Latest update March 20th, 2025 5:10 AM
Nov 17, 2011 Letters
Dear Editor,
I have been mulling a comment on the SN’s “Diaspora” article of Mr. Arif Bulkan, “The Bharrat Jagdeo Presidency: A dozen years of degeneration and decay”.
Mr. Bulkan, who we are informed teaches “human rights law at UWI”, begins with a call for truth: “What would an honest evaluation of the Jagdeo Presidency reveal?”
But Mr. Bulkan is less than honest in declaring his own interests in proceeding to commit what can only be described as a nasty “hatchet job” on the President. As a lawyer, with a PhD at that, Mr. Bulkan would have been warned about “interested parties”.
Mr. Bulkan is a member of a family that has served the PNC well during the dictatorship and were more than handsomely rewarded. His uncle, Shahabuddeen, was one of the chief architects of the 1980 Burnhamite Constitution that confirmed the Kabaka’s existential dictatorial powers. His personal reward, of course, was the nomination to the World Court at the Hague.
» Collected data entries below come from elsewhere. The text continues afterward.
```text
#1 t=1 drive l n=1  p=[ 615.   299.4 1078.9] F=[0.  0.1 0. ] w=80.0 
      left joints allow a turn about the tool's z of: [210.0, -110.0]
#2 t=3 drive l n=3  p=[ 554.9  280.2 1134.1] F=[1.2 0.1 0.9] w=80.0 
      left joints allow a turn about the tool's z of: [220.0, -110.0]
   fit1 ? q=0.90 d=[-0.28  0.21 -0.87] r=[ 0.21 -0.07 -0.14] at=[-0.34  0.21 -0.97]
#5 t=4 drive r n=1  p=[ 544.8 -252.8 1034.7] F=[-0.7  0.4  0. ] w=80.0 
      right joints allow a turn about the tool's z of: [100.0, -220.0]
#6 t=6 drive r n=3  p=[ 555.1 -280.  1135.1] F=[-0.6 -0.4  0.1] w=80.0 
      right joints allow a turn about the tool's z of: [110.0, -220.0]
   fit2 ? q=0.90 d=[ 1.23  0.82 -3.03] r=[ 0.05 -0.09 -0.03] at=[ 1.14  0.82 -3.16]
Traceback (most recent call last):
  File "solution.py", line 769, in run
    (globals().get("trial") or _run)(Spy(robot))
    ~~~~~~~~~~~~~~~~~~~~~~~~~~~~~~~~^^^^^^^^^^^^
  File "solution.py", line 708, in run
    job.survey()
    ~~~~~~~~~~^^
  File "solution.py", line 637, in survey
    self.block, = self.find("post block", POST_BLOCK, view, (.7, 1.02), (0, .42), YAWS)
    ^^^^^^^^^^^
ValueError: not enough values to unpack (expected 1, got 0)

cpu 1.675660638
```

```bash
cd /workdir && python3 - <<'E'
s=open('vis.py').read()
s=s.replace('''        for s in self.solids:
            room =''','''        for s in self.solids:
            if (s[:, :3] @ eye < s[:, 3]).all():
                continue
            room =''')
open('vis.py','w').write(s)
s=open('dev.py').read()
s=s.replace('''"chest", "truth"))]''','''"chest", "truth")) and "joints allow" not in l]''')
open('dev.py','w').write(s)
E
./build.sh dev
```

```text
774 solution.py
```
Mr. Bulkan’s other relatives are the Mazaharallys. Closer to Mr. Bulkan’s home, his brothers were able to procure various properties and concessions from which they attempted to engage in upstream forestry products. Mr. Bulkan might care to inform us who now has the old, failed PNC glass factory.
Most recently, not long before Mr. Bulkan’s venom-laced intervention, it was reported in the press that one of the companies of his brothers went to the President to request a $300M loan to bail them out.
And I believe that we arrive at the heart of Mr. Bulkan’s angst that triggered his attack on the President. The President refused – most likely because he knew that if in a market where the price of wooden furniture has risen by several factors and that the present management team couldn’t make it, would be a case of throwing good money after bad. And this was taxpayers’ money.
Mr. Bulkan’s anger has even blinded him to the operations of the constitution. He claims that “Jagdeo’s succession was contrived through a circuitous route”. But was it unconstitutional? And would the legal scholar Mr. Bulkan advice the then President Janet Jagan to circumvent the agreement between the PPP and the Civic that the Guyanese people had approved at the ballots? Mr. Bulkan, you are molding future human rights lawyers of the Caribbean. Remember the operative word you are practising is “rights” and not “wrongs”.